Custom Memory Providers
The default memory provider reads and writes two Markdown files: MEMORY.md (rolling project context) and USER.md (who you are). If you need a different backend — a database, a vector store, a remote API — you can implement MemoryProvider and swap it in.
The MemoryProvider interface
interface MemoryProvider {
prefetch(sessionId: string, personality?: string): Promise<MemoryContext | null>;
sync(sessionId: string, updates: MemoryUpdate[], personality?: string): Promise<void>;
}
interface MemoryContext {
projectMemory: string | null;
userMemory: string | null;
}
type MemoryUpdate =
| { action: 'add'; content: string }
| { action: 'replace'; content: string }
| { action: 'remove'; substringMatch: string }
prefetch() runs at the start of each turn to load memory into the system prompt. Return null if there's nothing to inject — the system prompt is built without a memory section.

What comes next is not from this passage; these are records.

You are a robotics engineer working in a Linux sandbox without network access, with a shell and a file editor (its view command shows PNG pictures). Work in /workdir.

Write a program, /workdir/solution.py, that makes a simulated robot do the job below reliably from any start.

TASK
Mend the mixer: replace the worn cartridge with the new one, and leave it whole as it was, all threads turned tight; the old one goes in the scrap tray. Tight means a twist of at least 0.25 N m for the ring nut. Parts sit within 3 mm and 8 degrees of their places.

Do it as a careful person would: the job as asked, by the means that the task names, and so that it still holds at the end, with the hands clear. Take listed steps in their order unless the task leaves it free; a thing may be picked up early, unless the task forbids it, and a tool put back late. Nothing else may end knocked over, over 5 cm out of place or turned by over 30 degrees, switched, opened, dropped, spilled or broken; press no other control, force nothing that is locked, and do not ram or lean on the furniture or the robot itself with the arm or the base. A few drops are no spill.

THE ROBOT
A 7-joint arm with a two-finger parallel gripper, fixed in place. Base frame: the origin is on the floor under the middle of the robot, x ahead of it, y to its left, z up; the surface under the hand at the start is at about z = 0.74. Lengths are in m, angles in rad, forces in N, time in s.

sync() runs after each turn to apply the updates the LLM decided to make. Updates are incremental by default (add) but can overwrite (replace) or delete lines (remove).
Example: PostgreSQL provider
import { Pool } from 'pg';
import type { MemoryProvider, MemoryContext, MemoryUpdate } from '@ethosagent/types';
export class PostgresMemoryProvider implements MemoryProvider {
private pool: Pool;
constructor(connectionString: string) {
this.pool = new Pool({ connectionString });
}
async prefetch(sessionId: string, personality?: string): Promise<MemoryContext | null> {
const key = personality ? `${sessionId}:${personality}` : sessionId;
const res = await this.pool.query(
'SELECT project_memory, user_memory FROM memory WHERE key = $1',
[key],
);
if (res.rows.length === 0) return null;
return {
projectMemory: res.rows[0].project_memory ?? null,
userMemory: res.rows[0].user_memory ?? null,
};
}
async sync(sessionId: string, updates: MemoryUpdate[], personality?: string): Promise<void> {
const key = personality ? `${sessionId}:${personality}` : sessionId;
const current = await this.prefetch(sessionId, personality);
let projectMemory = current?.projectMemory ?? '';
for (const update of updates) {
if (update.action === 'add') {
projectMemory += '\n' + update.content;
} else if (update.action === 'replace') {
projectMemory = update.content;
} else if (update.action === 'remove') {
projectMemory = projectMemory
.split('\n')
.filter(line => !line.includes(update.substringMatch))
.join('\n');
}
}
await this.pool.query(
`INSERT INTO memory (key, project_memory) VALUES ($1, $2)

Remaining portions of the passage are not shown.